DJ.SoftwareJune 29, 2026

Crates Makes Beatport Digging Faster

A Browser Built Around How DJs Dig

Not every useful DJ software story is a major app update. Sometimes the most interesting tools sit around the main performance apps, solving the messy work of discovery before tracks ever reach rekordbox, Serato, Traktor, Engine DJ, VirtualDJ, or djay.

Crates.co is one of those tools. It presents itself as an electronic music browser made by DJs for DJs, with features such as a re-release filter, full-track YouTube search, preview memory, custom crates, “Dig Deeper” discovery, and My Beatport access that syncs changes back to Beatport.

The Re-Release Problem Is Real

Electronic music stores are full of reissues, edits, remasters, compilation appearances, and catalog re-pushes. That is not automatically bad — reissues can be valuable — but it can slow down discovery when you are trying to find genuinely fresh records for a weekend set.

Crates addresses this directly with a re-release filter designed to help users focus on what is fresh and filter out re-released tracks. For DJs who scan large genre feeds, label catalogs, or Beatport charts, that small workflow feature can save a surprising amount of time.

Discovery Without Losing Flow

The other smart idea is “Dig Deeper,” which lets users explore related tracks without breaking the listening session. That matters because crate digging is a flow state. The more often you have to open new tabs, copy artist names, search labels manually, or rebuild your place in a chart, the more likely you are to lose the thread.
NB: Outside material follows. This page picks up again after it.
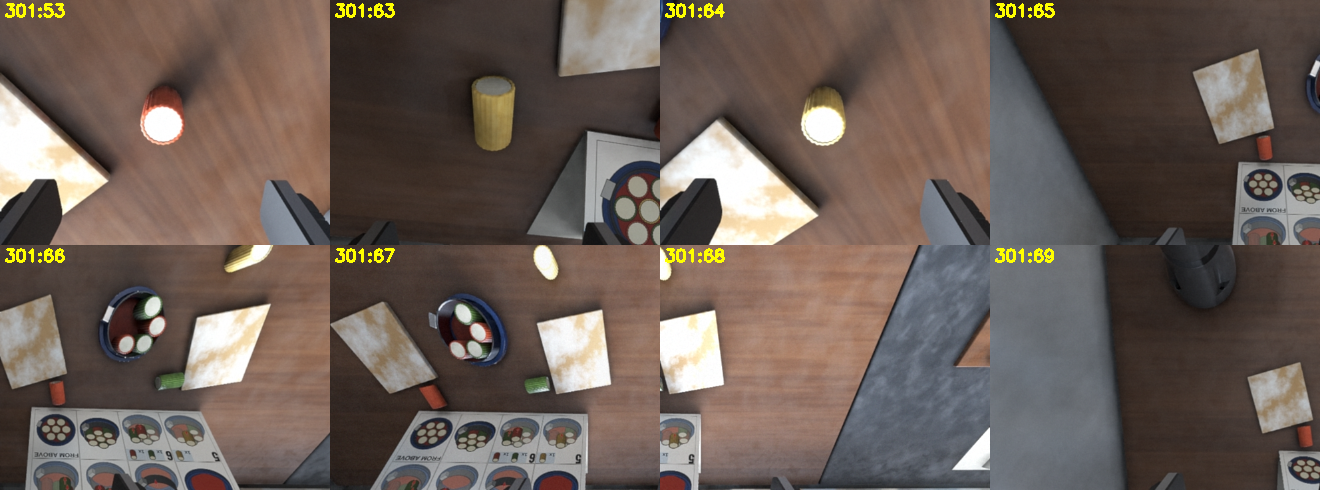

Preview memory is another DJ-native touch. Remembering what you have already auditioned is not glamorous, but it prevents repeated listening and helps serious diggers make faster yes/no decisions across long sessions.

The DJ.Software Take

Crates is not trying to replace DJ software. It sits before the DJ app, where taste is formed and shortlists are built. That is exactly why it matters. As streaming catalogs expand and release volume rises, DJs need better filters — not just more tracks. Tools like this point toward a future where crate digging software becomes as important as performance software.